L’effet de la corticothérapie est passager et ne vaut pas les inconvénients buccaux de cette thérapie (candidose et caries, elles-mêmes aggravées par l’asialie).
Traitement
Les sialogogues ne sont efficaces que s’il reste encore du parenchyme glandulaire fonctionnel. Les immunosuppresseurs sont parfois prescrits mais ils favoriseraient la survenue de lymphomes malins.
Sarcoïdose
La sarcoïdose est une maladie granulomateuse systémique chronique. Le syndrome de Heerfordt associe à l’hypertrophie parotidienne, une uvéite (uvéo-parotidite), une paralysie faciale, de la fièvre. L’histologie fait le diagnostic.
Tuméfactions parotidiennes et virus VIH
Tout au long de l’infection par le virus VIH, des tuméfactions des loges salivaires peuvent se rencontrer.
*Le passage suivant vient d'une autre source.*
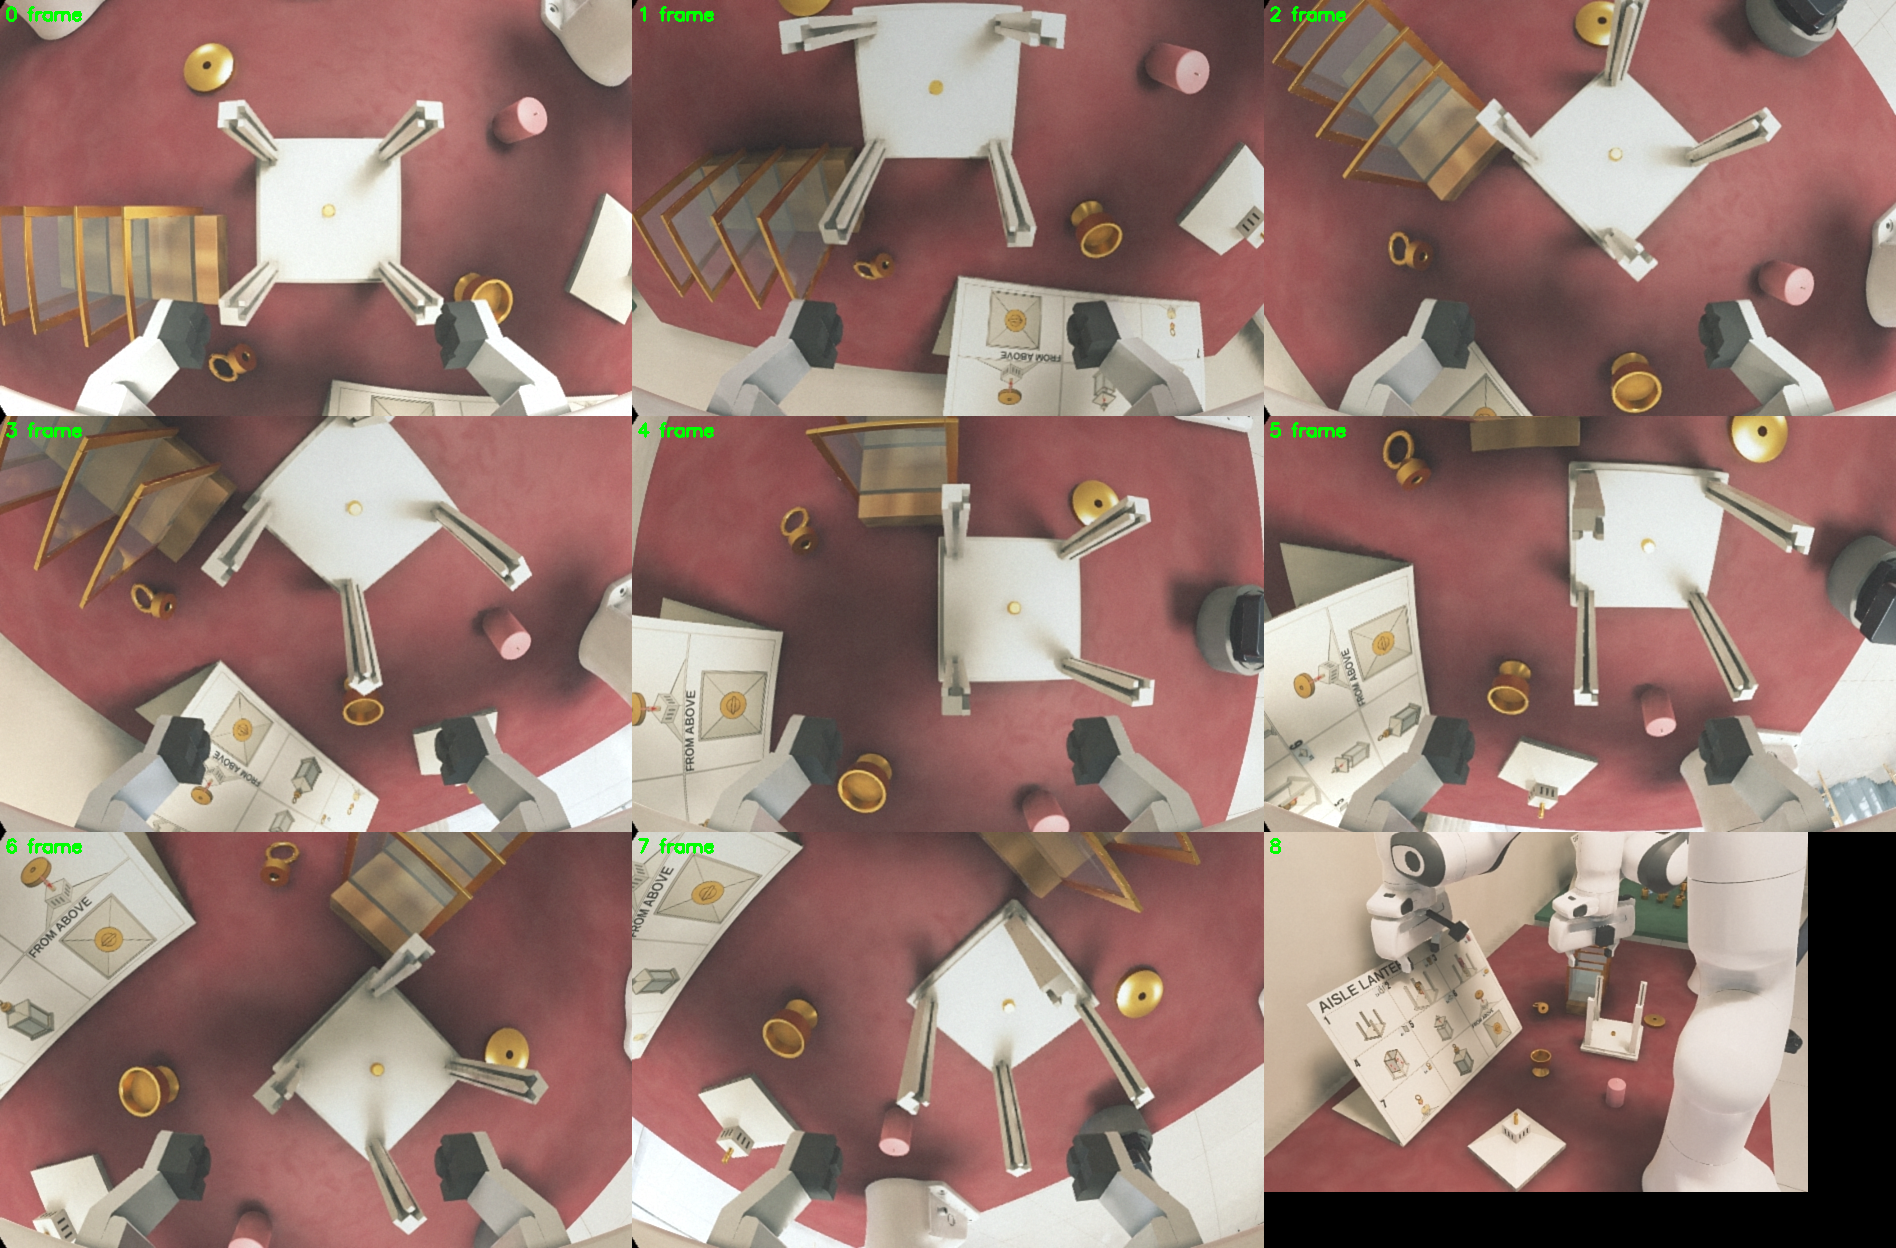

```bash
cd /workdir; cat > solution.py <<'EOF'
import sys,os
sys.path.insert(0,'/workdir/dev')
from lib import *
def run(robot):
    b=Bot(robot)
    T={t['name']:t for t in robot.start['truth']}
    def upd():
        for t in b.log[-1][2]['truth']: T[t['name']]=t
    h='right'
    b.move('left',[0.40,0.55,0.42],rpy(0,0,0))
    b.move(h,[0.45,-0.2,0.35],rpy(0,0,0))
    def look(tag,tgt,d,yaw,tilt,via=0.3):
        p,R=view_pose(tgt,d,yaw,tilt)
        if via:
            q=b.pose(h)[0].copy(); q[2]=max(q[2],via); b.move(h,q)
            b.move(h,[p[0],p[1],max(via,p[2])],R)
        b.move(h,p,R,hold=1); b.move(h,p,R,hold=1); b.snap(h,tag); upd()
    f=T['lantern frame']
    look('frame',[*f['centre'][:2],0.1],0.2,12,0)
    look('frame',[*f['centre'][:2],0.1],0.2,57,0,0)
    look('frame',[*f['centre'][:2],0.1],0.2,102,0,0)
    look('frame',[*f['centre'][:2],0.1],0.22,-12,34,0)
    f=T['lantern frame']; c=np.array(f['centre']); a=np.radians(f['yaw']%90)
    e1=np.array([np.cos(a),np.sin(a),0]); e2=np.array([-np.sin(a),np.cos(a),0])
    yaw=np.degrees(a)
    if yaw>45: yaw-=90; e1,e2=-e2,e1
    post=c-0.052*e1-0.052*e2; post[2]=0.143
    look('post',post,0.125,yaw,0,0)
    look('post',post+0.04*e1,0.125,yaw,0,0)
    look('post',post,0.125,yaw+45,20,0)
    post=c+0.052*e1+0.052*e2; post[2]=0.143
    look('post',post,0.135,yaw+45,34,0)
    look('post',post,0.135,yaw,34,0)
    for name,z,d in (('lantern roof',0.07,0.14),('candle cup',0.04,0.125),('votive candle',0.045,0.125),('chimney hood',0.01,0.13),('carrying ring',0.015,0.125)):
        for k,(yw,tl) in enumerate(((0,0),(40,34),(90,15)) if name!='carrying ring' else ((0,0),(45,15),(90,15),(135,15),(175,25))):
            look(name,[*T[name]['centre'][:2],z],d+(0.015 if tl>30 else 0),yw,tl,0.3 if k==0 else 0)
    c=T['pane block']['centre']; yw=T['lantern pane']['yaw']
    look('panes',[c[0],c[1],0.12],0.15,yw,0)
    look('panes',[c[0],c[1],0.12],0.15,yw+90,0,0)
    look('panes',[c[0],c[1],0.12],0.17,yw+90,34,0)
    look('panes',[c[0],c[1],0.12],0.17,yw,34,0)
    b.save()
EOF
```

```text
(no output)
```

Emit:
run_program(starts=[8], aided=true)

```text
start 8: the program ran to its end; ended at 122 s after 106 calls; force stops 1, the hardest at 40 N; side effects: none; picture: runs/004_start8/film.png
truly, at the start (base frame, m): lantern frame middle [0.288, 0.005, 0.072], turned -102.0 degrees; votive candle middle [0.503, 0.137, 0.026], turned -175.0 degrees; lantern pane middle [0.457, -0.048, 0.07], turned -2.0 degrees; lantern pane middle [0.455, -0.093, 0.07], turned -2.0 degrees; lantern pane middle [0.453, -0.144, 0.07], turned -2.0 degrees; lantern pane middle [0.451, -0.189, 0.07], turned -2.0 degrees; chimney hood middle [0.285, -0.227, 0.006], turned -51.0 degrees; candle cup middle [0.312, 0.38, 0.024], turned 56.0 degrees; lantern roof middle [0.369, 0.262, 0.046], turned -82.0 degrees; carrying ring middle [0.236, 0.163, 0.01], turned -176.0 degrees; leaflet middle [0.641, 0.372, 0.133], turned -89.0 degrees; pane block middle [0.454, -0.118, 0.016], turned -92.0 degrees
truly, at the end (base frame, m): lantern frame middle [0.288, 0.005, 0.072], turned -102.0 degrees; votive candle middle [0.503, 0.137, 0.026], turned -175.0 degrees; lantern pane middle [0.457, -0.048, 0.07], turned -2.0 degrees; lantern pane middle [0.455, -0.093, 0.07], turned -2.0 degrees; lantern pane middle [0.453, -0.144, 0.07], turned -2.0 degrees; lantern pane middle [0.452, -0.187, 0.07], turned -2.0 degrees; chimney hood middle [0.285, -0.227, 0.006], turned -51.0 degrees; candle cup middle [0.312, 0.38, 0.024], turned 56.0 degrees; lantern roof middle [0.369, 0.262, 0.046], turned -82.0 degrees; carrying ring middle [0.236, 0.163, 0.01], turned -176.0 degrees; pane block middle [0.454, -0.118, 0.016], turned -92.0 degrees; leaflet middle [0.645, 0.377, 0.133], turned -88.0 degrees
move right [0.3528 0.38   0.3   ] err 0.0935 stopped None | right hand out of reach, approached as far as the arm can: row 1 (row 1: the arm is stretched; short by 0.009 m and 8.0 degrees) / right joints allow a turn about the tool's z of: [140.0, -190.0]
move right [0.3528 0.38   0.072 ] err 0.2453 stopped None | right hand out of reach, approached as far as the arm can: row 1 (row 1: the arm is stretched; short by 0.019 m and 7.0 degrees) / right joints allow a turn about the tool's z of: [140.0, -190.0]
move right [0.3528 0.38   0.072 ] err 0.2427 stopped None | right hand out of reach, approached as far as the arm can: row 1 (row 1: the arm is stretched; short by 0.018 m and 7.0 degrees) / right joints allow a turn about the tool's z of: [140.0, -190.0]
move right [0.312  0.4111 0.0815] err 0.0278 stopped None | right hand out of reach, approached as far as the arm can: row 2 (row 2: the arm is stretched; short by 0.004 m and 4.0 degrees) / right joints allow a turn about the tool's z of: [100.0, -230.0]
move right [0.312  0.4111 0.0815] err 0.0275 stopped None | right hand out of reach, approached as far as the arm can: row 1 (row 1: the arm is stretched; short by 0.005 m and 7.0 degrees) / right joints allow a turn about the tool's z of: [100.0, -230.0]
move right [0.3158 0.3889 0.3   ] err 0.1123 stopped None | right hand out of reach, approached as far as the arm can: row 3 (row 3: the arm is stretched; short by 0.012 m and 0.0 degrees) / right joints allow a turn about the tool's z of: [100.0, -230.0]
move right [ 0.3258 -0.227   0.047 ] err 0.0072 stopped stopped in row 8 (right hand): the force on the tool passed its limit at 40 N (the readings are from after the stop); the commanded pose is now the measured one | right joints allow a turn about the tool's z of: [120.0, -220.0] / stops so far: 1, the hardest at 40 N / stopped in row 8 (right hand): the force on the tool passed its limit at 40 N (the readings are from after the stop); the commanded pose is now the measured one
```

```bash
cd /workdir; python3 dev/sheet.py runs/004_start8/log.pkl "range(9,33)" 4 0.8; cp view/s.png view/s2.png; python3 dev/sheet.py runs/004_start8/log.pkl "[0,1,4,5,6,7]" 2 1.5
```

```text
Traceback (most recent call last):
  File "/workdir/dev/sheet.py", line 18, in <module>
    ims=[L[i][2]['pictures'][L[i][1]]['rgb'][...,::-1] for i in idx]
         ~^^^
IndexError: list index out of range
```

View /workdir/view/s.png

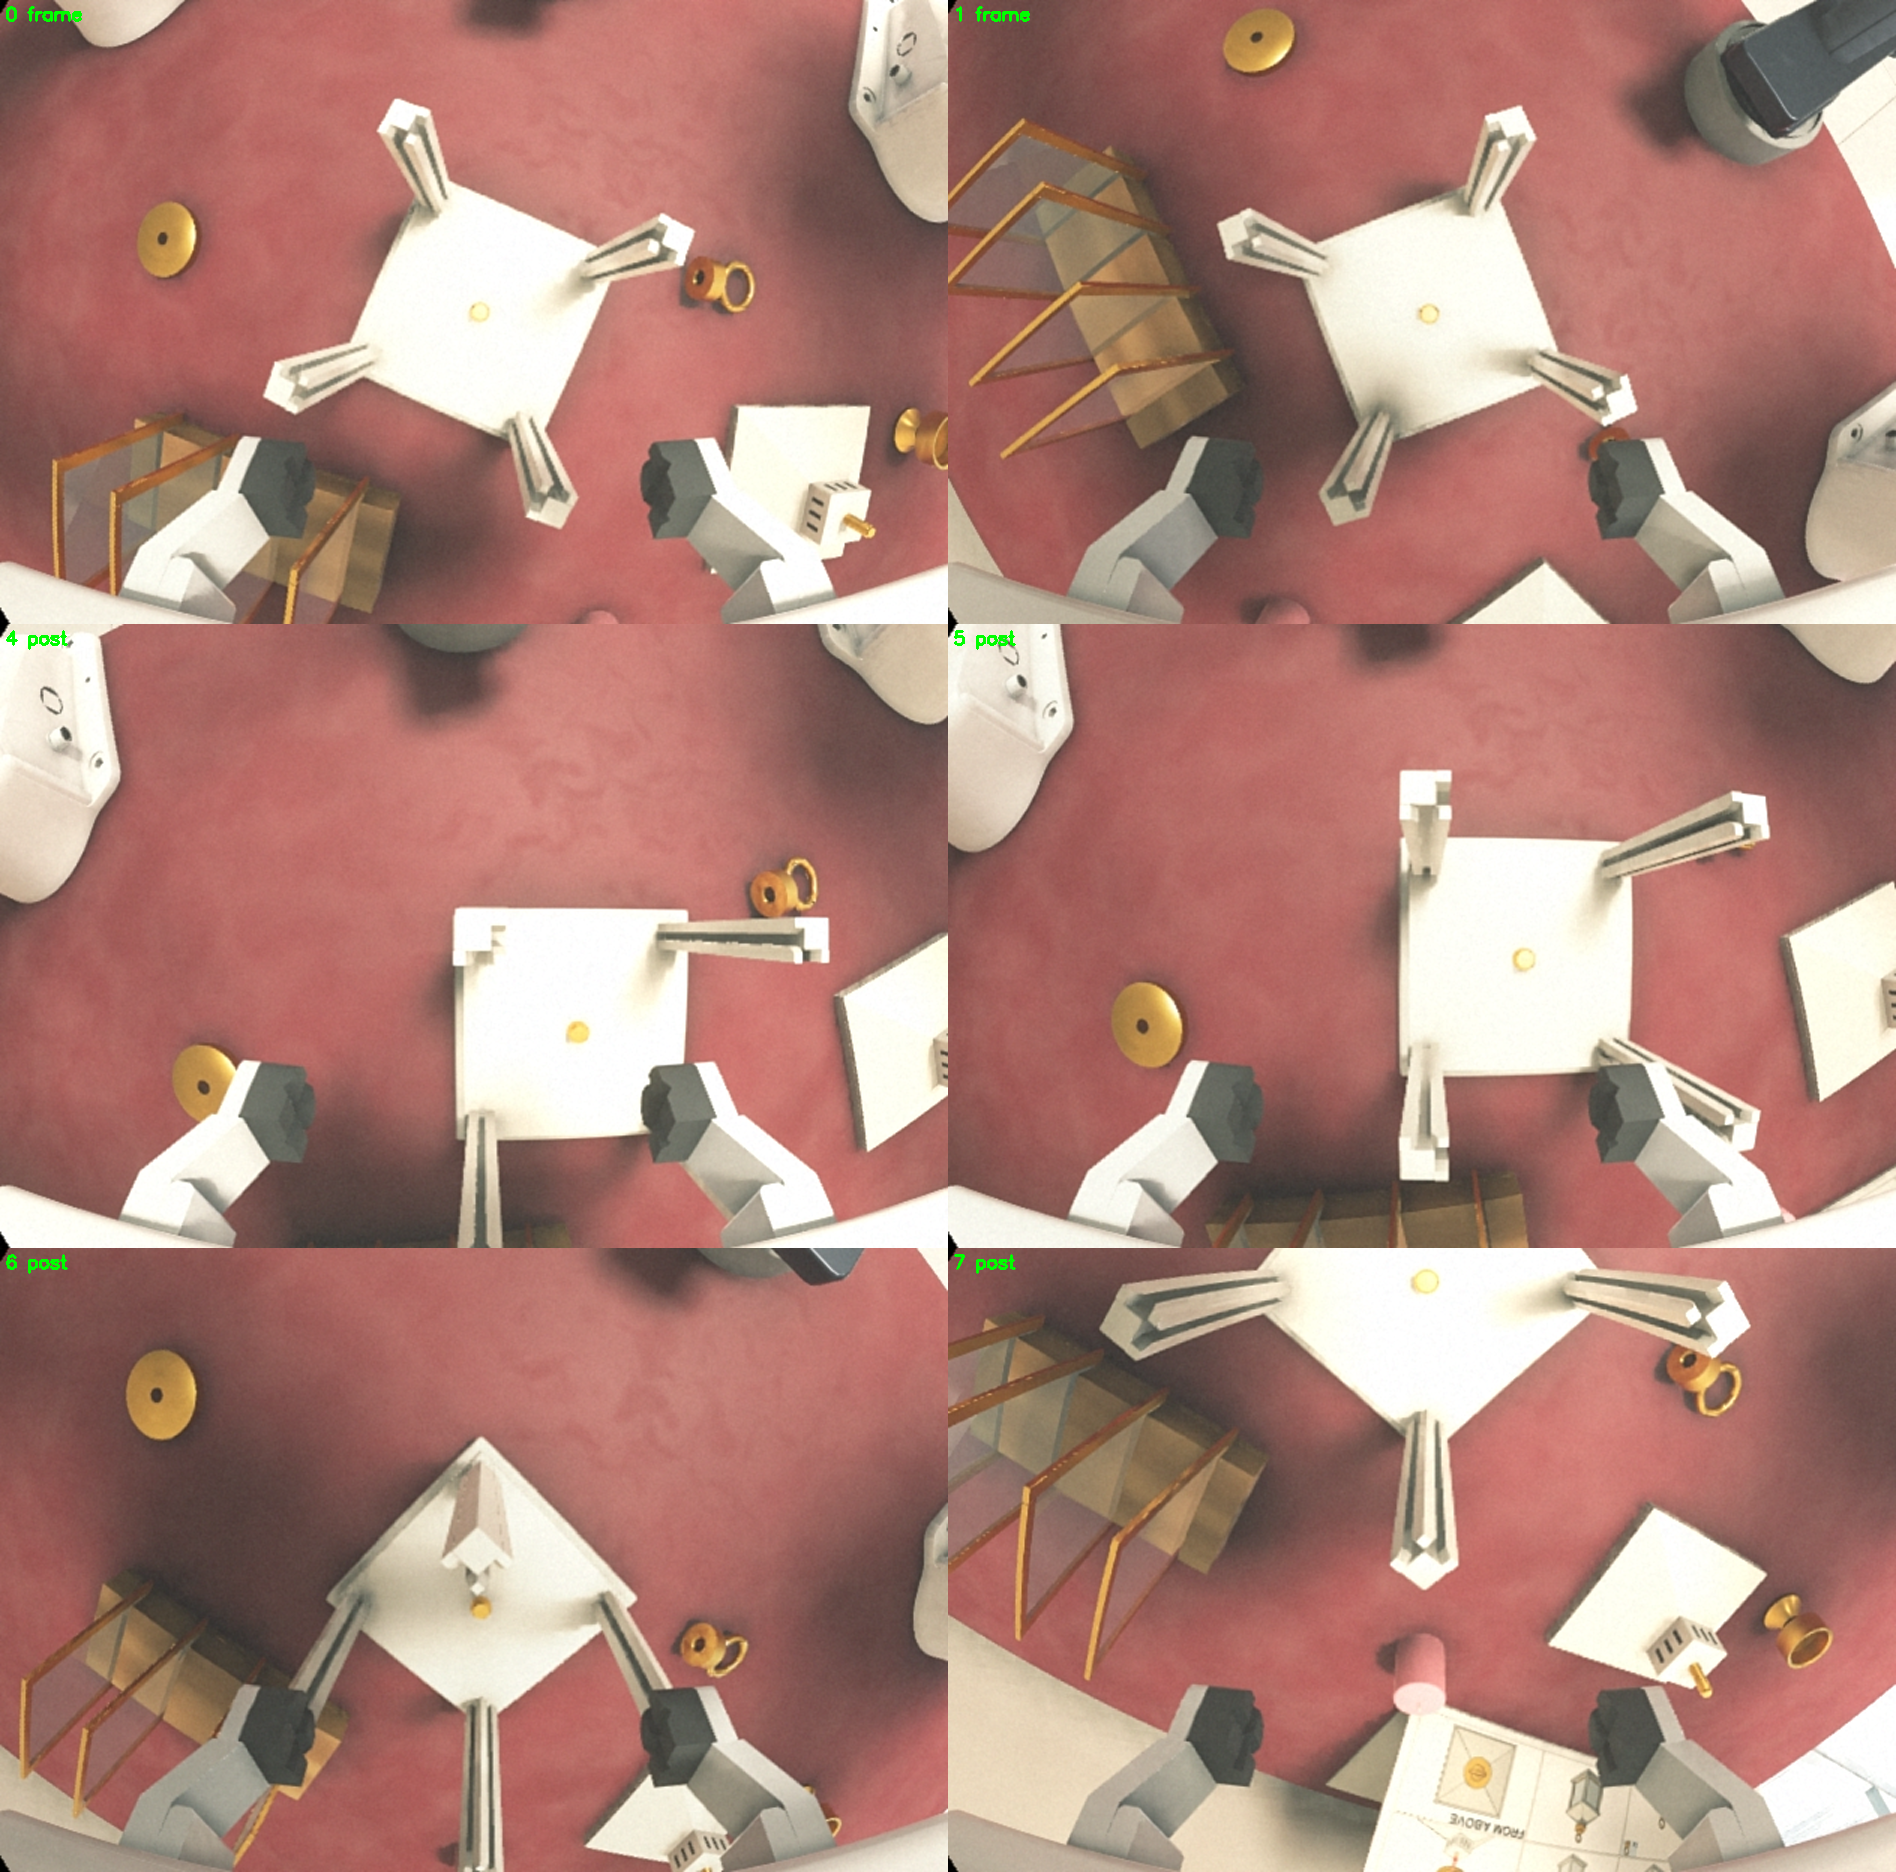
Il peut s’agir d’adénopathies contemporaines de la phase aiguë (primo-infection), d’adénopathies d’installation chronique (syndrome des adénopathies persistantes, ou ARC syndrome) ou de tuméfactions vraies des glandes salivaires, essentiellement parotidiennes.
L’échographie, la sialographie ou la TDM montrent soit un tissu homogène en cas de tuméfaction vraie soit un parenchyme troué de nombreuses cavités correspondant aux adénopathies nécrosées (ou images pseudo-kystiques salivaires). Ce dernier aspect correspond à l’hyperplasie lymphoïde kystique. C’est une affection bénigne qui n’est le plus souvent pas chirurgicale. Seuls les cas inesthétiques peuvent éventuellement conduire à une chirurgie réductrice (parotidectomie superficielle) chez les sujets cliniquement et biologiquement stabilisés (trithérapie).
L’histologie permet de mettre en évidence dans les formes diffuses une infiltration diffuse du parenchyme et, dans les hyperplasies lymphoïdes kystiques, des cavités bordées par un épithélium contenant un liquide brunâtre.
Au cours d’une infection à VIH, la parotide peut également être le siège d’un lymphome, d’une parotidite par infiltration lymphoïde.